Marta Braun surveys Marey’s work in her fascinating monograph, Picturing Time, and Rebecca Solnit discusses Muybridge and his influences in River of Shadows: Eadweard Muybridge and the Technological Wild West.
*2 I have experienced this myself after drinking sakau, an intoxicant popular in Micronesia. I described some of the effects in a journal, and later in my book The Island of the Colorblind:
Ghost petals ray out from a flower on our table, like a halo around it; when it is moved…it leaves a slight train, a visual smear…in its wake. Watching a palm waving, I see a succession of stills, like a film run too slow, its continuity no longer maintained.
*3 As I explore in my book Musicophilia, music, with its rhythm and flow, can be of crucial importance in such freezings, allowing patients to resume their flow of movement, perception, and thought. Music sometimes seems to act as a sort of model or template for the sense of time and movement that such patients have temporarily lost. Thus a parkinsonian patient in the midst of a standstill may be enabled to move, even to dance, when music is played. Neurologists intuitively use musical terms here and speak of parkinsonism as a “kinetic stutter” and normal movement as “kinetic melody.”
*4 No paradigms or concepts, however original, ever come totally out of the blue. While population thinking in relation to the brain only emerged in the 1970s, there was an important antecedent twenty-five years earlier: Donald Hebb’s famous 1949 book, The Organization of Behavior. Hebb sought to bridge the great gap between neurophysiology and psychology with a general theory that could relate neural processes to mental ones and, in particular, show how experience could modify the brain. The potential
for modification, Hebb felt, was vested in the synapses that connect brain cells to each other. Hebb’s original concept was soon to be confirmed and set the stage for new ways of thinking.

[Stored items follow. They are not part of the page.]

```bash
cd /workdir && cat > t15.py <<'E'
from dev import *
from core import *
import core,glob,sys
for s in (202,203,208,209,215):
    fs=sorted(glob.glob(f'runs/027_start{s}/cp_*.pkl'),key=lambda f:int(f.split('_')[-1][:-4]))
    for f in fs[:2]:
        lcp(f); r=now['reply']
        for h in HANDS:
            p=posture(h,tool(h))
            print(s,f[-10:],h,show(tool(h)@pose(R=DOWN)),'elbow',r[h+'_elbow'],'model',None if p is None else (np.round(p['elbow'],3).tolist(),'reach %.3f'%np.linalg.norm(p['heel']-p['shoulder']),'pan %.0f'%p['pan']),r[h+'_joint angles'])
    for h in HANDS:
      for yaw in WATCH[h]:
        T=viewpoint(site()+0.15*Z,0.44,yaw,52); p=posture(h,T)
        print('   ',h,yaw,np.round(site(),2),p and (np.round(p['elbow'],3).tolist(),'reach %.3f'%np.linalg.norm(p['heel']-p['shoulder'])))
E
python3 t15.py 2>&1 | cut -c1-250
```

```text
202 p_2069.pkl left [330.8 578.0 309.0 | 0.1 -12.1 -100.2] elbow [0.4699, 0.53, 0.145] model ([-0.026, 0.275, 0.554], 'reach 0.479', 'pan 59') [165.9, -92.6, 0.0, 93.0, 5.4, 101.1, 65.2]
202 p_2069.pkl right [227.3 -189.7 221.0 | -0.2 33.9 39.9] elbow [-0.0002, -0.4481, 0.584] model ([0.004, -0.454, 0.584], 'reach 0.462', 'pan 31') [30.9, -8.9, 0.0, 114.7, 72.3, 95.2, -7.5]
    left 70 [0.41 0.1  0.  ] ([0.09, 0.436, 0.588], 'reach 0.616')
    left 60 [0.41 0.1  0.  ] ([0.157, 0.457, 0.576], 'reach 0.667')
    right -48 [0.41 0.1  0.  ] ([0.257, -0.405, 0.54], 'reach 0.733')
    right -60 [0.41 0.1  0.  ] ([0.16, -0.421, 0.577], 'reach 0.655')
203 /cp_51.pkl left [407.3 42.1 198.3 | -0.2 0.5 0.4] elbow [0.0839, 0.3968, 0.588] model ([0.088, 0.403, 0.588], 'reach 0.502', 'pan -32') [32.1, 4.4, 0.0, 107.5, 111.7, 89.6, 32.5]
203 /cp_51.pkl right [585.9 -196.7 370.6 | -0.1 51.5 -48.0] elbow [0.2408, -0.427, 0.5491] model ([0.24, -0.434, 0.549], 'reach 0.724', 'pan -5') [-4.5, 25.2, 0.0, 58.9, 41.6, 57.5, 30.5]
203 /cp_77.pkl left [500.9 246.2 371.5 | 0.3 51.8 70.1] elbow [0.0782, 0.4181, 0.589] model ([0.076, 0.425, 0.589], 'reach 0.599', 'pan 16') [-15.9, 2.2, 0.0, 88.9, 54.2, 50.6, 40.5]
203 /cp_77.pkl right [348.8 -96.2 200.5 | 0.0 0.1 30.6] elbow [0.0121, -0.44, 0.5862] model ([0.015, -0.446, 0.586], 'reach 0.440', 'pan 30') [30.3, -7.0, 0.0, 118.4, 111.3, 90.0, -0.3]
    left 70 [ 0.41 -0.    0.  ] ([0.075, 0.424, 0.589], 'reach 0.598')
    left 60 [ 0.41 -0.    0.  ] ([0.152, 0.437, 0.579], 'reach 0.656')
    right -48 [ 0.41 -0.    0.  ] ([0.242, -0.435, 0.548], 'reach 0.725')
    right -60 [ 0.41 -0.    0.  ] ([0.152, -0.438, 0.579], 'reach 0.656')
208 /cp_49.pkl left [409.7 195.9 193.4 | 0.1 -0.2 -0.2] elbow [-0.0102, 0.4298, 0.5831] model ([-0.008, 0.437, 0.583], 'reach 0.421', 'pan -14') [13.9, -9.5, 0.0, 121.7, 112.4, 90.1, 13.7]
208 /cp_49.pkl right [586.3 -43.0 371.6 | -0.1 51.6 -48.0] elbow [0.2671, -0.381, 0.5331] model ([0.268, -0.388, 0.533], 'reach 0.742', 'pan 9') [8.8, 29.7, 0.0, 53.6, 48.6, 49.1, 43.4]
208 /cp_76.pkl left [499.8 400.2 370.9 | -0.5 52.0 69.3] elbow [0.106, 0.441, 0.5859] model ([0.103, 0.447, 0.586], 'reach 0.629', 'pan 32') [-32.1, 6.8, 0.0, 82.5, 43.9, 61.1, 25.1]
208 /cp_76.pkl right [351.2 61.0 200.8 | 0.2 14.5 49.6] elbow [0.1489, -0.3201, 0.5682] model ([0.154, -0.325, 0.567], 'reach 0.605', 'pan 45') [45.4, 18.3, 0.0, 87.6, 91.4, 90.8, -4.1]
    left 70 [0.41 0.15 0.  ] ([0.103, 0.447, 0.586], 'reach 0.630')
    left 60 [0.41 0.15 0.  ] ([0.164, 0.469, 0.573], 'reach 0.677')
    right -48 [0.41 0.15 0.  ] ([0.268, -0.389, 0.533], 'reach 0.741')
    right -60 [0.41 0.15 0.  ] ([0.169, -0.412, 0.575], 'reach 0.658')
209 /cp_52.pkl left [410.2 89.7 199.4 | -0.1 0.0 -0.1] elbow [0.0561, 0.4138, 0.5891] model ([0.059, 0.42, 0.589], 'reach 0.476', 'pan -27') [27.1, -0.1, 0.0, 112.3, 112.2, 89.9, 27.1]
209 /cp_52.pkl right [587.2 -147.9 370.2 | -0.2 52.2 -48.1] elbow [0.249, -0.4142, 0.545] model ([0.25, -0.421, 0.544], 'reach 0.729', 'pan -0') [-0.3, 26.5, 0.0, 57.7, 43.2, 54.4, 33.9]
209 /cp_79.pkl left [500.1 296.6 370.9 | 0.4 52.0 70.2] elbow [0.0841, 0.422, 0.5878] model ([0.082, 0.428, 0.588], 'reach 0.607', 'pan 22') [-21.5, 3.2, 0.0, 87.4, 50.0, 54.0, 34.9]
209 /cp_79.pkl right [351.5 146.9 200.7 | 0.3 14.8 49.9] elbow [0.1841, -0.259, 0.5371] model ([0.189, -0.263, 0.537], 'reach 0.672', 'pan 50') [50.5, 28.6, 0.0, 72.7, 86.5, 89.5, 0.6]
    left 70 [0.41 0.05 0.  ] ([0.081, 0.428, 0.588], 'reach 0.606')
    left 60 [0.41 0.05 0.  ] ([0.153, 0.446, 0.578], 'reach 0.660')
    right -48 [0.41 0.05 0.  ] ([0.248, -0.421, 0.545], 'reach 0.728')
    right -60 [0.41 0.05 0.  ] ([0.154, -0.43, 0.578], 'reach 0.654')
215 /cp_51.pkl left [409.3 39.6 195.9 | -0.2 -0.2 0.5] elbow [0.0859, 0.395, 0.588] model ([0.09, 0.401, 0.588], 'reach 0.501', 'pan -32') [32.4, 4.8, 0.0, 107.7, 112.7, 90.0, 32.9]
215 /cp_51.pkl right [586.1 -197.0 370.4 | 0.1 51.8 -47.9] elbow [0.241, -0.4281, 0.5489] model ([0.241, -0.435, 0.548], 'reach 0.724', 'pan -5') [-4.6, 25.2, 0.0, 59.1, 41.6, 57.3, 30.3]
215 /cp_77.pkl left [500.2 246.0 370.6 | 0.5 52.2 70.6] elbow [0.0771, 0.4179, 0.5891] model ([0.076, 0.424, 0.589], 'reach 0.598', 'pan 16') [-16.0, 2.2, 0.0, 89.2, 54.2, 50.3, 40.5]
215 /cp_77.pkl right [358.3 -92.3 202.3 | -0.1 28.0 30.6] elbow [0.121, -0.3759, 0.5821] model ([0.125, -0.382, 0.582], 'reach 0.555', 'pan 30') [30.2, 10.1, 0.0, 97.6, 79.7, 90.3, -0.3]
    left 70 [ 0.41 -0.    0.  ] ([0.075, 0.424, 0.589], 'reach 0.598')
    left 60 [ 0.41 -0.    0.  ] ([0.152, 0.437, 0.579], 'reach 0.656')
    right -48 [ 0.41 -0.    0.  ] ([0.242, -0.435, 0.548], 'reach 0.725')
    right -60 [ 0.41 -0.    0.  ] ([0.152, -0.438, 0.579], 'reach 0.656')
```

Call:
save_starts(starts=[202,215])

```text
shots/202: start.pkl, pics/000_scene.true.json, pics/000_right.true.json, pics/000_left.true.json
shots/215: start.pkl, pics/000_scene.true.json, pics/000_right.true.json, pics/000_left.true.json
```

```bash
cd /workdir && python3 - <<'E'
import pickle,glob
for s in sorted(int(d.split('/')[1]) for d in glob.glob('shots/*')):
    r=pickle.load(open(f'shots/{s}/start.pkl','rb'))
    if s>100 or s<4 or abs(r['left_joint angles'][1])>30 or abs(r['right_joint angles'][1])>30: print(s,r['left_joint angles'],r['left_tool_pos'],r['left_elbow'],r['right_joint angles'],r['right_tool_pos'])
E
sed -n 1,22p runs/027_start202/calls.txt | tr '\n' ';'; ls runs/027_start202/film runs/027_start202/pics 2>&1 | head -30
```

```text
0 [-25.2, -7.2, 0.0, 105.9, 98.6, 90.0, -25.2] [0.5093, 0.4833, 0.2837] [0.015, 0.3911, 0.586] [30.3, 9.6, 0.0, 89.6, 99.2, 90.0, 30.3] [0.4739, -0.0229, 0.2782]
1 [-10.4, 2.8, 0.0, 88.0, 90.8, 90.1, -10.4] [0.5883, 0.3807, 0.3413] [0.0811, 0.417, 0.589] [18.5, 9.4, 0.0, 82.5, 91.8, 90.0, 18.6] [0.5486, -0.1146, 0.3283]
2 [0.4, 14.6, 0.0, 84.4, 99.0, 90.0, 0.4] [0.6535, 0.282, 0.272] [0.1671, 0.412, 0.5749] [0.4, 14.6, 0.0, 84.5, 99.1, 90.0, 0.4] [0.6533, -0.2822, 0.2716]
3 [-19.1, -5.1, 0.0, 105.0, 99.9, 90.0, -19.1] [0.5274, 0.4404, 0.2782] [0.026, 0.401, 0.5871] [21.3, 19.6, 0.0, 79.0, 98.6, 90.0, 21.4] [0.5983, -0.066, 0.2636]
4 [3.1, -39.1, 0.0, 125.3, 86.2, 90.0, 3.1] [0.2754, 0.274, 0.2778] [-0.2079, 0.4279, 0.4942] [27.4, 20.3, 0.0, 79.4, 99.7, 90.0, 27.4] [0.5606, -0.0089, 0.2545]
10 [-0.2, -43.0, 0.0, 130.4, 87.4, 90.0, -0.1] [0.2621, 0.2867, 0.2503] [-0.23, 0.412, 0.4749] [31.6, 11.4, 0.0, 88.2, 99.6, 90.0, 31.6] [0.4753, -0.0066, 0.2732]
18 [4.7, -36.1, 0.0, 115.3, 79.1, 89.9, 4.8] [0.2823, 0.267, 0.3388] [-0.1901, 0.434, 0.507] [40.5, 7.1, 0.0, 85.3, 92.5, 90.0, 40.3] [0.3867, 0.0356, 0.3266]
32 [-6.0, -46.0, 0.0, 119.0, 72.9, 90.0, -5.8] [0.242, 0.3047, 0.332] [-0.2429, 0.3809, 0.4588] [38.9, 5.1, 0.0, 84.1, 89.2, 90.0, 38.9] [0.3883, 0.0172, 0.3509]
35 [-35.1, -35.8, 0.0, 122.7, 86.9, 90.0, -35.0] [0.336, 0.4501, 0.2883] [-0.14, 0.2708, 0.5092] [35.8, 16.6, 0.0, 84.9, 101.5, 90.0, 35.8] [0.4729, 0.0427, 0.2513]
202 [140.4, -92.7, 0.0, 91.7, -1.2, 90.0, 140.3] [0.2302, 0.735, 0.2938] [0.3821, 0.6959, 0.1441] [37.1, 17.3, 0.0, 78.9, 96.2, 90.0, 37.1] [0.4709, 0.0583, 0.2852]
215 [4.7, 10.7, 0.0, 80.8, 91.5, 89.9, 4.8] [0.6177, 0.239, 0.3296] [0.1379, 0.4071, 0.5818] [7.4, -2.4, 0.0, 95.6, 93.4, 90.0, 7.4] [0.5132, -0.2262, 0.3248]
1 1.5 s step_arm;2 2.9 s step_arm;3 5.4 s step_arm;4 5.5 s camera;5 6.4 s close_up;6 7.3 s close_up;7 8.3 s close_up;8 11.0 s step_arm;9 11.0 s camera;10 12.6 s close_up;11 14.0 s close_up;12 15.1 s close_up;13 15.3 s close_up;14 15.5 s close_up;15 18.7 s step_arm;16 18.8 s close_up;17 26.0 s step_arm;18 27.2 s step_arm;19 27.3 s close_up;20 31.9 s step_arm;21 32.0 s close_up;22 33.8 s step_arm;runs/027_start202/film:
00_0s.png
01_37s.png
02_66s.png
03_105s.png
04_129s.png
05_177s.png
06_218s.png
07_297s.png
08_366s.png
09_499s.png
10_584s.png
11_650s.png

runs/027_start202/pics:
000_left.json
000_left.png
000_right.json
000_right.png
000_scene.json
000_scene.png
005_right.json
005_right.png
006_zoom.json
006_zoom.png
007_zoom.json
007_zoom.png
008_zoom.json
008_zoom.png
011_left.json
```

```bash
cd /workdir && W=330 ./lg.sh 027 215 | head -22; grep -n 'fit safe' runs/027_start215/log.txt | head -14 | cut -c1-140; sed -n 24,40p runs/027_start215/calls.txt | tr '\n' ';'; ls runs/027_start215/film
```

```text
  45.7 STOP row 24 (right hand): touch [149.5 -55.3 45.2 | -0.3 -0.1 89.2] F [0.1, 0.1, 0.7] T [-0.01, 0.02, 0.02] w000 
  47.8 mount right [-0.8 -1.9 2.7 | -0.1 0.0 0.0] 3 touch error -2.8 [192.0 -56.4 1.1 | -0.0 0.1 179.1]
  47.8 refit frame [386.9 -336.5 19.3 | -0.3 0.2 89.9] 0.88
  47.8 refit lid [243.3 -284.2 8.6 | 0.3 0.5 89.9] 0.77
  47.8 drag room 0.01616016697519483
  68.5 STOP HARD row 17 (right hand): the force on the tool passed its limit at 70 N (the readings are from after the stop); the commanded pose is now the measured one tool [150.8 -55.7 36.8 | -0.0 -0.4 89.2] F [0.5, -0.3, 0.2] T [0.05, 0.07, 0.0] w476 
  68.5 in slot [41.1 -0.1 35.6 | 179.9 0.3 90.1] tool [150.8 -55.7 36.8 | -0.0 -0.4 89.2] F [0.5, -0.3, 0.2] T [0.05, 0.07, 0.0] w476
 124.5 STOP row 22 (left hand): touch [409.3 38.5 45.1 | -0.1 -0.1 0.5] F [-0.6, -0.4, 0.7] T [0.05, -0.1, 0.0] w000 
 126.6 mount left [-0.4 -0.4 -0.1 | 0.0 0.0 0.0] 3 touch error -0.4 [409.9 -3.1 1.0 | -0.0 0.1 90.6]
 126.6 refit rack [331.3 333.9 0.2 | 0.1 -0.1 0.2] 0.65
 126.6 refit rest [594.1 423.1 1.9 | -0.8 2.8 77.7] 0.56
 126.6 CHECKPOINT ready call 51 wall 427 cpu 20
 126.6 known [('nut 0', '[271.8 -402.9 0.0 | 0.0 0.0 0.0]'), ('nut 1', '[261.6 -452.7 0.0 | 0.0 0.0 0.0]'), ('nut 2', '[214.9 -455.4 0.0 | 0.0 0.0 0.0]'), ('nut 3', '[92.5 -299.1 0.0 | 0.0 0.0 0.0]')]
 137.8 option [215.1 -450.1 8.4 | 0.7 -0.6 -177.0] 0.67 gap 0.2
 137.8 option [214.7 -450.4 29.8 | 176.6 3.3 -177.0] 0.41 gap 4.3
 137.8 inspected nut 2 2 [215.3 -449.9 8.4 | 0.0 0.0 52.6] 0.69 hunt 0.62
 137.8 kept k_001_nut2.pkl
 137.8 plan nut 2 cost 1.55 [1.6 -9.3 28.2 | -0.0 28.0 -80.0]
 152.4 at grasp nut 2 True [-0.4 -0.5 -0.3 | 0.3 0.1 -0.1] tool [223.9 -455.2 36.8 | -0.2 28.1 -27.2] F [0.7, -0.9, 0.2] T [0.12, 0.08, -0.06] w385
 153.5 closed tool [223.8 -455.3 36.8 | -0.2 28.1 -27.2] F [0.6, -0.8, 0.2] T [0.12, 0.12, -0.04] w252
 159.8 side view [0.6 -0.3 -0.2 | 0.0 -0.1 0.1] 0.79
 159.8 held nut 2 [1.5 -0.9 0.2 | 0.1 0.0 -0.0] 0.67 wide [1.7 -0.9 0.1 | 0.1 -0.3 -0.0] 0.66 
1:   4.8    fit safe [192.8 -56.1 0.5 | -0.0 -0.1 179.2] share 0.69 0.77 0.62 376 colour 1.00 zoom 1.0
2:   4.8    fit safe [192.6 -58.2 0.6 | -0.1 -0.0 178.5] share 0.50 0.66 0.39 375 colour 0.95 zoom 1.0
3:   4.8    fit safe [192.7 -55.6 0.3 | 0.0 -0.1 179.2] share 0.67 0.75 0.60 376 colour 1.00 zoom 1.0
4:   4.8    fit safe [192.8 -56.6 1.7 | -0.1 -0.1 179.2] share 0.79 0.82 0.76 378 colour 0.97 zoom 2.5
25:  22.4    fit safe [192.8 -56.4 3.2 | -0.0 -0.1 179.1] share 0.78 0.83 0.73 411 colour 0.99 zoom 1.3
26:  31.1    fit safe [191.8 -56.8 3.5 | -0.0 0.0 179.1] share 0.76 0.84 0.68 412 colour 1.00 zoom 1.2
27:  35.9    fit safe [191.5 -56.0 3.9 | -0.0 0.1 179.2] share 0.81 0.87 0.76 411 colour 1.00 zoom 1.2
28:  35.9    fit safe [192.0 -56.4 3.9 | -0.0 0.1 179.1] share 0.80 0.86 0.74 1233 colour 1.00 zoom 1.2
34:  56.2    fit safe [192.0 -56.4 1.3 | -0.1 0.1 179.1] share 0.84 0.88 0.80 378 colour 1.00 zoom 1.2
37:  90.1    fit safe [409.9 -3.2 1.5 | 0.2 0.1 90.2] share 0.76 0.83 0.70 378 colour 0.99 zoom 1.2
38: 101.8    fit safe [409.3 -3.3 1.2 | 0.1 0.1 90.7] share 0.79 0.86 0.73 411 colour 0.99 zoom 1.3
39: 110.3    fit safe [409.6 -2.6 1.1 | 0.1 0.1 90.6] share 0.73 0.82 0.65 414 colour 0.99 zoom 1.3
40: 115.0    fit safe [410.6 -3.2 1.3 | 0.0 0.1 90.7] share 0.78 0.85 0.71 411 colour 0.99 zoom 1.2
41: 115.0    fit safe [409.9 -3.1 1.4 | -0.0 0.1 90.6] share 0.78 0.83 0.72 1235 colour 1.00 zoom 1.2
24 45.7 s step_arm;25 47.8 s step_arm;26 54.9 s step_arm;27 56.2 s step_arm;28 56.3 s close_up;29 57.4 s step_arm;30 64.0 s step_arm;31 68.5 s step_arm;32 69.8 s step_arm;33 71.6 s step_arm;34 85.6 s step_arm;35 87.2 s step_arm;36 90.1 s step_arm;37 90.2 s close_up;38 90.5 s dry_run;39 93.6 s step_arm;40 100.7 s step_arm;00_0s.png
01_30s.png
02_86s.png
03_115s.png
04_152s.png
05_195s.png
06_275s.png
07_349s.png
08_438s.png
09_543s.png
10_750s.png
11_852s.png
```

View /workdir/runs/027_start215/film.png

A single cerebral neuron, we now know, can have up to ten thousand synapses, and the brain as a whole has upwards of a hundred trillion, so the capacities for modification are practically infinite. Every neuroscientist who now thinks about consciousness is thus indebted to Hebb.
*5 Koch gives a vivid and personal history of their work, and of the search for the neural basis of consciousness generally, in his book The Quest for Consciousness.

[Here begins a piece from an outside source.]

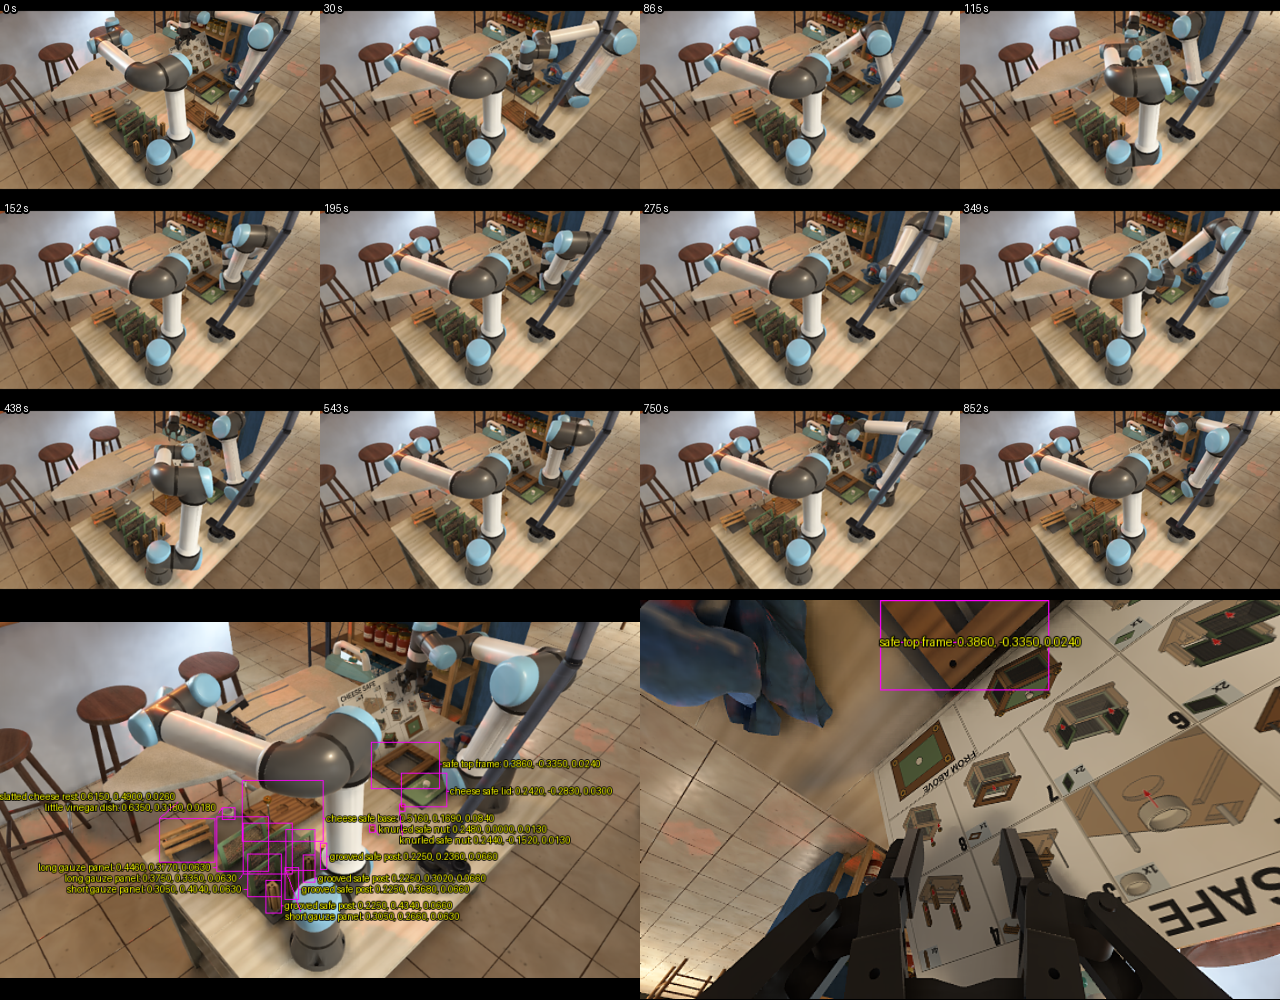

*6 One hypothesis to explain the mechanisms of binding entails the synchronization of neuronal firing in a range of sensory areas. Sometimes it may fail to occur, and Crick cites a comic instance of this in his 1994 book, The Astonishing Hypothesis: “A friend walking in a busy street ‘saw’ a colleague and was about to address him when he realized that the black beard belonged to another passerby and the bald head and spectacles to another.”
*7 The term “perceptual moment” was first used by the psychologist J. M. Stroud in the 1950s, in his paper “The Fine Structure of Psychological Time.” The perceptual moment represented for him the “grain” of psychological time, that duration (about a tenth of a second, he estimated from his experiments) which it took to integrate sensory information as a unit. But, as Crick and Koch remark, Stroud’s “perceptual moment” hypothesis was virtually ignored for the next half a century.
*8 In his delightful book A Natural History of Vision, Nicholas Wade quotes Seneca, Ptolemy, and other classical authors who, observing that a flaming torch swung rapidly in a circle appeared to form a continuous ring of fire, realized that there must be a considerable duration or persistence of visual images (or, in Seneca’s term, a “slowness” of vision). An impressively accurate measurement of this duration—as 8⁄60 of a second—was made in 1765, but it was only in the nineteenth century that the persistence of vision was systematically exploited in such instruments as the zoetrope. It seems too that motion illusions akin to the wagon-wheel effect were well known as much as two thousand years ago.